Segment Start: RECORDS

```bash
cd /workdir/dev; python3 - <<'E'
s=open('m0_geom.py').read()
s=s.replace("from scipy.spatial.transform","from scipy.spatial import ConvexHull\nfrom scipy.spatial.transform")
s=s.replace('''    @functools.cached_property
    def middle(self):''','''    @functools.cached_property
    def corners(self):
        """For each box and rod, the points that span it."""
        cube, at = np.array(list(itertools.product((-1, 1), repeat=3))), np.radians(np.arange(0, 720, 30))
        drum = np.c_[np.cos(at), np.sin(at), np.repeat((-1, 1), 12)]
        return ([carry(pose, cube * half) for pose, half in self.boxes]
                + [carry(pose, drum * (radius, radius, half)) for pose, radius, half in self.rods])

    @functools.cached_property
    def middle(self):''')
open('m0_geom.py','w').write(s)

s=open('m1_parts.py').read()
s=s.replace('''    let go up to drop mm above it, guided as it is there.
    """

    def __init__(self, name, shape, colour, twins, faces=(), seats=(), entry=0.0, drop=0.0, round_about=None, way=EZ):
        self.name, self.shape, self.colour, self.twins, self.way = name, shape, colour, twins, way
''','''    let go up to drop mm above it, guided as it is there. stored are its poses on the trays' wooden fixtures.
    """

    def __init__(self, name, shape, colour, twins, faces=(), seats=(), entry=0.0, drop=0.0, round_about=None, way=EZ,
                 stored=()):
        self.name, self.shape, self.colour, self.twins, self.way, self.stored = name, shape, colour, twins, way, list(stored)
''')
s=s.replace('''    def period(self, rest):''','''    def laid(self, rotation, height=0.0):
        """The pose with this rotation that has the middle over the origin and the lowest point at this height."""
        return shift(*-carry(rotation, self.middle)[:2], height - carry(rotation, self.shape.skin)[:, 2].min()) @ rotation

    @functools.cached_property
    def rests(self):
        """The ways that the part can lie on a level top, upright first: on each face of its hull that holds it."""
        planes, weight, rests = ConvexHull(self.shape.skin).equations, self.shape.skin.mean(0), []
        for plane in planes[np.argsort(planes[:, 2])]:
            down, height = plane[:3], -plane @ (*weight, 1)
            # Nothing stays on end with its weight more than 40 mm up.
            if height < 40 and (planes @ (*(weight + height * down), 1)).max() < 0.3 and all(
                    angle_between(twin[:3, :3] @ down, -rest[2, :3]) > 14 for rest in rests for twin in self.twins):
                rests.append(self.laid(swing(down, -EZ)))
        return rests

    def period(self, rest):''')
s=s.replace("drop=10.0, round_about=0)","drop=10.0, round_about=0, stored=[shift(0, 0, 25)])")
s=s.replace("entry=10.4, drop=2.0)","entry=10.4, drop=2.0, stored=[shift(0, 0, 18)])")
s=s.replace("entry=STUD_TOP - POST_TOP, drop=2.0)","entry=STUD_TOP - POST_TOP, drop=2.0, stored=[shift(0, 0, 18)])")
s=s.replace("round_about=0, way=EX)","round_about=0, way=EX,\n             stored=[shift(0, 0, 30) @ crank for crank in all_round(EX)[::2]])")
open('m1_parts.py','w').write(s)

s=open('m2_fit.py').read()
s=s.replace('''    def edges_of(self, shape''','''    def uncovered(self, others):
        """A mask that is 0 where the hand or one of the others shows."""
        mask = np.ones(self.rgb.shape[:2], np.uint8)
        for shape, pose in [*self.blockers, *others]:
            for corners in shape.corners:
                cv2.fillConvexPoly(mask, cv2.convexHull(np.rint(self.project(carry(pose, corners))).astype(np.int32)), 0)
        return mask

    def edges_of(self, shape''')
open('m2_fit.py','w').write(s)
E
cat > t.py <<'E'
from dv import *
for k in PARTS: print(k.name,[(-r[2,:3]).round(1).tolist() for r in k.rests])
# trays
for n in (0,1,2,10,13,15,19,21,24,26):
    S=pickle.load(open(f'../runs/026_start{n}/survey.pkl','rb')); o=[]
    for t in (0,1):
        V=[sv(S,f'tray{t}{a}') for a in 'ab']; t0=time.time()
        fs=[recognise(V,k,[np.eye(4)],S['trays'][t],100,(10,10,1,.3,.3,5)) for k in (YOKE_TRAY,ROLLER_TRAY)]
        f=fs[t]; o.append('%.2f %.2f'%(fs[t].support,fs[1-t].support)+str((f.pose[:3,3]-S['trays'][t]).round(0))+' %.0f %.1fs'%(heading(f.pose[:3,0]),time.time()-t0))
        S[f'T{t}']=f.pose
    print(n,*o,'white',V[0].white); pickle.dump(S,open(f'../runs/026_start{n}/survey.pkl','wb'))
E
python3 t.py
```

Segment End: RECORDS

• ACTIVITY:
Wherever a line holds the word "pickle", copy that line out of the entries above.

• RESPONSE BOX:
    S=pickle.load(open(f'../runs/026_start{n}/survey.pkl','rb')); o=[]
    print(n,*o,'white',V[0].white); pickle.dump(S,open(f'../runs/026_start{n}/survey.pkl','wb'))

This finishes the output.